Eben habe ich einen alten TED Talk, in dem Will Wright über das Spore redet angeschaut. Darin erzählt er, dass er das Spiel mehr wie ein Spielzeug begriff, mit dem sogar Kinder schon ein Gefühl sowohl für die Entwicklung des Lebens, des Technologischen Fortschritts, der unwahrscheinlichen Größe der Galaxie und sogar globale klimatische Zusammenhänge bekommen können.

Und rückblickend würde ich sagen, dass er erreicht hat, was er bezwecken wollte. Und, dass diese Intention womöglich auch ganz schön herausragend war, wenn man bedenkt, dass Computerspiele selbst heute noch von der ganz überschwänglichen Masse an Menschen als Programme zur persönlichen Zerstreuung wahrgenommen und auch designt werden.

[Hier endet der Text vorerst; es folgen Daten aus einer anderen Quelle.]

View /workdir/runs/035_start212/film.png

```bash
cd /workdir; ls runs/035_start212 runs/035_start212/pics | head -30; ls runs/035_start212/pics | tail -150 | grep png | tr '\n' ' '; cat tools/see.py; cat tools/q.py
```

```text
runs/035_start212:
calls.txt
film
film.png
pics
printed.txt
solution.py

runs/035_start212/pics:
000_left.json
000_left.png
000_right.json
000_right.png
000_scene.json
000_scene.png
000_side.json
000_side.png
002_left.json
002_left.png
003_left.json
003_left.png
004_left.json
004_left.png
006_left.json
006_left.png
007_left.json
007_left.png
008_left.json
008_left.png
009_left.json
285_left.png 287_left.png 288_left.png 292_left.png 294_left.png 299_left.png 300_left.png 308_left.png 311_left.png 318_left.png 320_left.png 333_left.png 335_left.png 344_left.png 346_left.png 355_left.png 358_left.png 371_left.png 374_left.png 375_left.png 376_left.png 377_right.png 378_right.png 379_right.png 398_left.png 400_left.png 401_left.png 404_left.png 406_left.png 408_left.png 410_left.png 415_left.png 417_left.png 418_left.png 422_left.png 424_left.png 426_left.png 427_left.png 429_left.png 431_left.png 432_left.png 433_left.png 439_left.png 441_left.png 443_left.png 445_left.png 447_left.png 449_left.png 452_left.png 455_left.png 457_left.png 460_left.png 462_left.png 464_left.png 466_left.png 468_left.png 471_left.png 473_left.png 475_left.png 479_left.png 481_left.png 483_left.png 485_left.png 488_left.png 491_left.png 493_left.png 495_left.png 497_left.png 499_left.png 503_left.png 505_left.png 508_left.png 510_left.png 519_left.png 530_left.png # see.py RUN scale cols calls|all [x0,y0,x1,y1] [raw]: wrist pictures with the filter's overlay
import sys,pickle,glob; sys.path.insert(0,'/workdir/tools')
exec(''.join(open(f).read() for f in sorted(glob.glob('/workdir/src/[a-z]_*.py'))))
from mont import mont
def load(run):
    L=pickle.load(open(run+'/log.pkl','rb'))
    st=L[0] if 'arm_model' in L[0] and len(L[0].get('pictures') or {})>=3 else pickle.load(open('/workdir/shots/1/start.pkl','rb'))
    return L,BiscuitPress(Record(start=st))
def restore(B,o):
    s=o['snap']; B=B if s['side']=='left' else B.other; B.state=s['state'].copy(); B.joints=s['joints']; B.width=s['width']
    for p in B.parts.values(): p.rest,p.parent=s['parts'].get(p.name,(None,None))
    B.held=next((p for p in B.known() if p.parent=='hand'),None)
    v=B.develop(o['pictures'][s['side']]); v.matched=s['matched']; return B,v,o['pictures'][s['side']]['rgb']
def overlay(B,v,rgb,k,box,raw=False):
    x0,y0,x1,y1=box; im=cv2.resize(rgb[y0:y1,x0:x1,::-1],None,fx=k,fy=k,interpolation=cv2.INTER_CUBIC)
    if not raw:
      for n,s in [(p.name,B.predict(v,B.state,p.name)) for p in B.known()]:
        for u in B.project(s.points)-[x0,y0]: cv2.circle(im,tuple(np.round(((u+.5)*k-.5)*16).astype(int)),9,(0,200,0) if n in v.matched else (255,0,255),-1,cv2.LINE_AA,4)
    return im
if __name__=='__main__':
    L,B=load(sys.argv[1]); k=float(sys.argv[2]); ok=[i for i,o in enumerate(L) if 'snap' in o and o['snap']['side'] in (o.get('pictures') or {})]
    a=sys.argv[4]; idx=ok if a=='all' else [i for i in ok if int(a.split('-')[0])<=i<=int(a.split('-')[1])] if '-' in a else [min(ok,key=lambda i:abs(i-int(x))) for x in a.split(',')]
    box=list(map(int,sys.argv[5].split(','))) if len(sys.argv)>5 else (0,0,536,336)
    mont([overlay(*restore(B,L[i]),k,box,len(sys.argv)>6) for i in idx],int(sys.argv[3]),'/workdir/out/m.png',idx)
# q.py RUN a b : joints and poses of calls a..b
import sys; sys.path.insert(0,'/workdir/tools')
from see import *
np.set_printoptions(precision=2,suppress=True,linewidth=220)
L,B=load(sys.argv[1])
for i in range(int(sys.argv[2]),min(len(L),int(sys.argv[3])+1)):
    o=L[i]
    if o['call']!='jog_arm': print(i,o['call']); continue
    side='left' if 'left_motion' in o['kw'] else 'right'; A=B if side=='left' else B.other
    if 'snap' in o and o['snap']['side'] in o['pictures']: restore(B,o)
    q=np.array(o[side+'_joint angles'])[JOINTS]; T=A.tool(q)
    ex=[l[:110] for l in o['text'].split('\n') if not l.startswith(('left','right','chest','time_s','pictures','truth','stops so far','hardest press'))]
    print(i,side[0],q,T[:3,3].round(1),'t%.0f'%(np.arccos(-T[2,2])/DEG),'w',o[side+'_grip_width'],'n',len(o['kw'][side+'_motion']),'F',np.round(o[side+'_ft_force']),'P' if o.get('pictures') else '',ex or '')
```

In den letzten Jahren wurden ein Haufen Dogmen infrage gestellt, was ein Spiel denn sei und wie man es zu bewerten hätte. Spiele wie 'This War of Mine', Shelter, Everything, Papers Please oder Walking Simulator haben bewiesen, dass eine ganze Reihe von Qualitäten an einem Spiel existieren können, die nicht tolle Grafik oder mitreißendes Gameplay sein müssen. Und zwar Qualitäten, die nicht nur Kritiker in ihren Elfenbeintürmen in homöopathischen Dosen degustieren, sondern die einen realen Markt haben. Echte Menschen kaufen und mögen solche Spiele!

Wenn ich mit meinem heutigen Zugang, den ich zu Spielen besitze, Spore anschaue, dann halte ich das für ein ganz großartiges Spiel. Ich empfinde das Bedürfnis, es mit meinen Neffen irgendwann zu spielen, weil sich ihnen meines Erachtens nach dort eine Perspektive eröffnet, aus welcher ihnen große Zusammenhänge sinnlich erfahrbar gemacht werden. Mir fällt kein anderes Spiel ein, welches auch nur annähernd das selbe erreichen möchte oder gar könnte. (...höchstens 'everything', aber das umfasst nur einen Bruchteil der Themen, die in Spore aufgegriffen werden.)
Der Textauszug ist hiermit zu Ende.